Axel Kern sighed. “You are mistaken if you think I have ever killed anyone, Lit.”

“Right—you just gave them drugs—”

“No, Lit.” He wiggled his eyebrows and twirled an invisible mustache. “I don’t give people drugs. I am drugs.”

“You’re fucking crazy, is what you are! You’re a fucking psycho!”

To my surprise he let go. I backed away from the mattress, but instead of following, Axel remained where he was. He was staring at the opium cakes, gleaming on the floor like so many little fish left mudbound at ebb tide. After a moment he stooped to pick one up. He turned it back and forth so it glittered in the candlelight, then looked at me and asked, “Do you know what this is?”

“Yes,” I snapped. “It’s opium.”

“No.”

He shook his head. His long hair had tangled inextricably with the vines upon his brow, so that green tendrils and darker grape leaves seemed to thrust from the skin beside his temples, and a spiral of ivy nestled in the hollow of his throat as though inside the bole of a tree.
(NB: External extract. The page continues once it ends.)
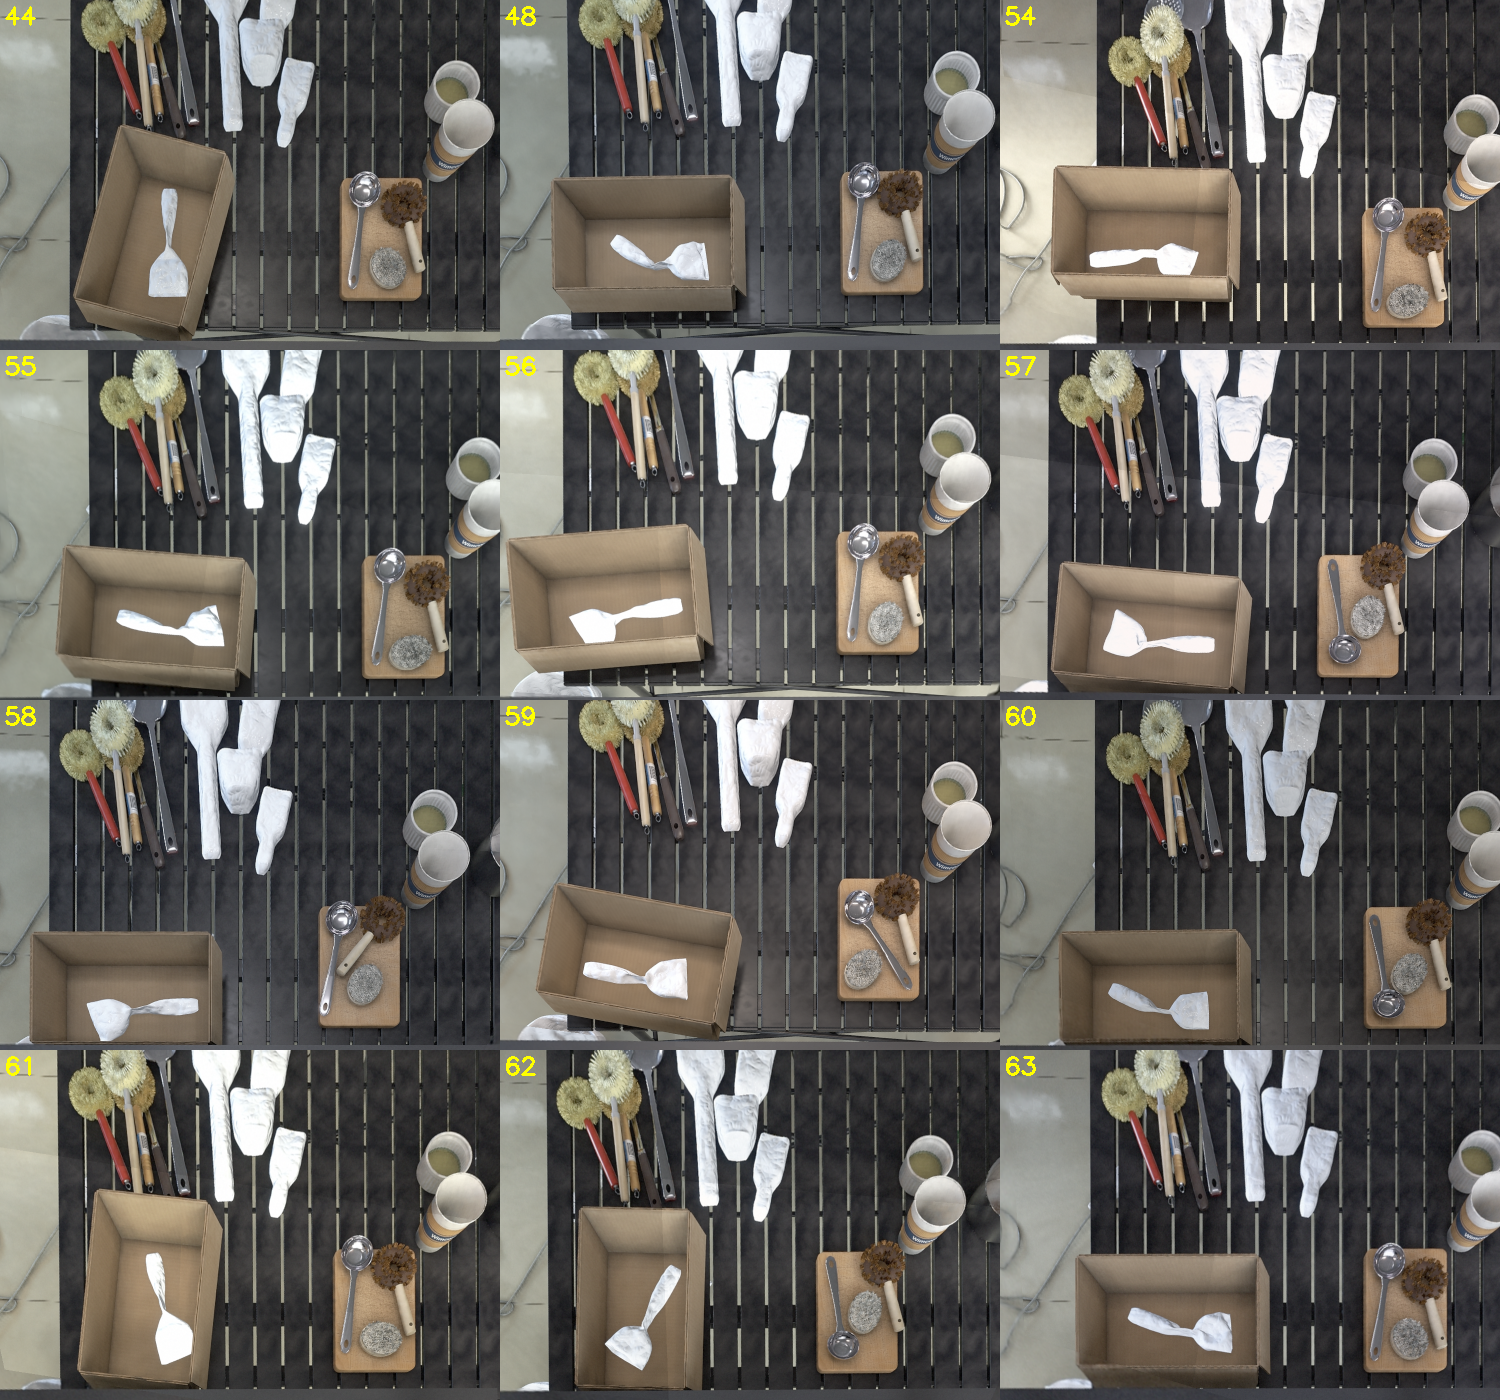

“No,” he repeated. He lifted his arms. In a shimmer of green the kimono fell to the floor. He was naked, but his lean body had none of the softness I would have expected in someone my father’s age. His arms were smoothly muscled, covered with fine dark hair like an otter’s, his legs beautifully formed, save where a glossy red scar ran along one thigh. Only his face held that mixture of cruelty and amusement that I had seen so often over the years, as he told of some producer’s fall from grace or the death by misadventure of an old, beloved friend.

Now he looked scarcely older than one of my own friends, though more broad-shouldered, his hair like a winter sky, his face heavily lined. I stared at him, too tired to be embarrassed or aroused. But then it was as though my vision grew fuzzy, as though this were a film that had suddenly gone out of focus.

Because I was no longer seeing Axel Kern. It was like one of those optical illusions that would leave me fuming as I struggled to find the Young Girl in a blot of ink, when all I could see was The Crone. For a fraction of a second both figures would be there on paper, maiden and hag, and then I would have to try all over again to bring one or the other back in focus.